В порыве вдохновения Алиса виртуозно подстригла мех на спине кролика легкими волнами, наподобие стиральной доски, а потом еще покрасила их розовым.
– Гламурненько! – довольно сказала она, оглядев результаты своего труда.
Гламурный кролик был дивно хорош, и предприимчивые супруги не сомневались, что его удастся продать за кругленькую сумму. Алиса уже составляла, сверяясь со своим старым блокнотом, список телефонов богатых клиенток, чтобы выставить Заю на аукцион, когда выяснилось, что у кролика есть одна прелюбопытная особенность. Зая обожал фиалки. За букетик этих скромных лесных цветов кролик готов был продать свою звериную душу.
Впервые увидев, как кроткий, ко всему безразличный Зая тигром прыгает на вазочку с цветами, Ложкины не поверили своим глазам, но затем провели серию экспериментов. Опыты показали, что в погоне за фиалками кролик прыгает в высоту до двух с половиной метров, в длину до четырех, вплавь преодолевает водные преграды и не считает препятствиями закрытые окна и остекленные двери. Ложкины поняли, что в лице, точнее, в морде Заи приобрели настоящее сокровище. Первоначальная схема, предполагавшая банальную продажу одного крашеного кролика и покупку на вырученные деньги двух натуральных, затем окраску и продажу двух кролей, покупку четырех – и так далее, была изменена.

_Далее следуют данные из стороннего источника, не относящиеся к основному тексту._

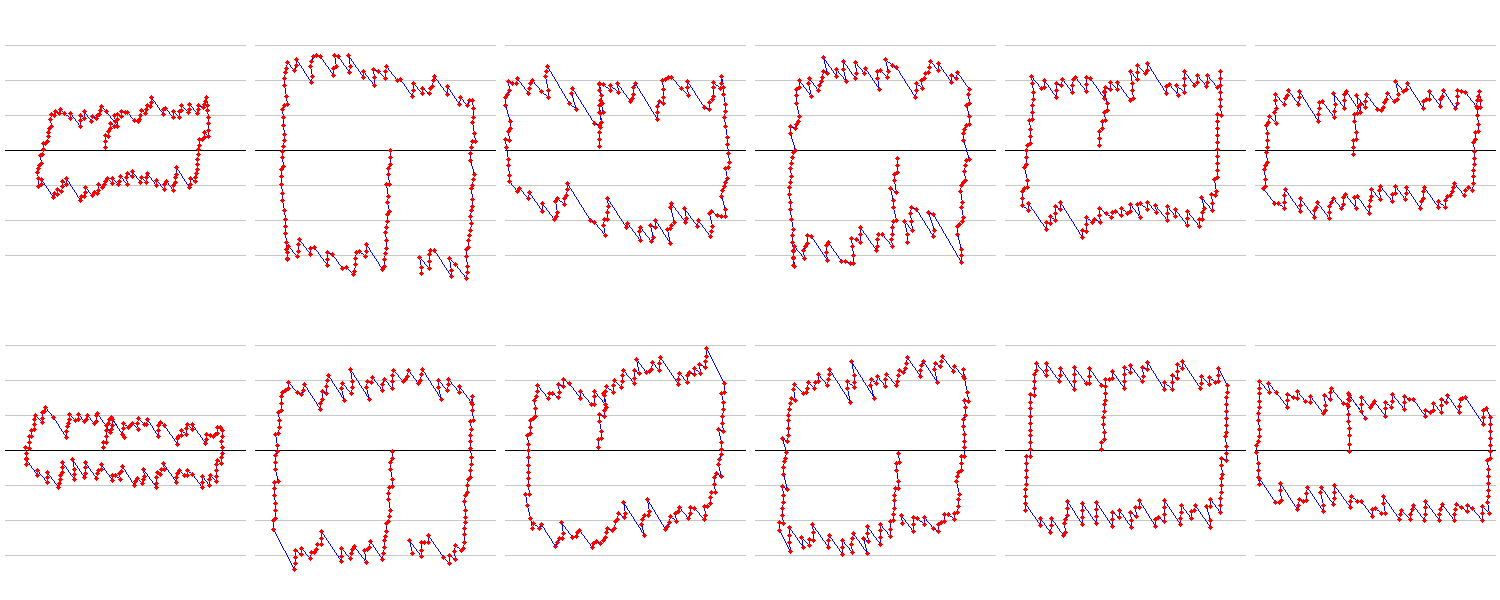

Заю не продавали, а подкидывали, как младенца, на порог богатого дома, где жила семья с детьми. Наличие детей было обязательным условием. На начальном этапе операции дети ломали слабое сопротивление родителей, убеждая их усыновить нового четвероногого друга. Потом они закармливали кролика тепличной зеленью и отборными овощами, перекладывая в Заину миску лакомые вегетарианские кусочки из своих тарелок. И они же, детки, рыдали взахлеб, не желая расставаться с ушастым любимцем, когда за приблудным Заей приходил его законный хозяин – Василий Ложкин. Дети горько плакали и в отчаянной надежде смотрели на родителей большими влажными глазами, мамы жалостливо вздыхали, а благородные папы доставали кошельки и предлагали Василию отступное.
Ложкин был благороден и великодушен – в разумных пределах, конечно. Он проникался детским горем, принимал деньги – якобы на приобретение нового редкого кролика для себя самого – и оставлял новым хозяевам так полюбившегося им Заю. А некоторое время спустя под покровом ночи Василий приходил к тому же дому с платочком, мокрым от пропитавшей его парфюмерной эссенции «Аромат фиалки, идентичный натуральному». Фиалкозависимый кролик неизменно приходил на цветочное благоухание, возвращался в квартиру Ложкиных, и все начиналось сначала.
– Я его немного подкрашу и придам форму шубе, – сказала Алиса. – К субботе Зая будет готов.
– Правильно, к субботе, – кивнул Василий.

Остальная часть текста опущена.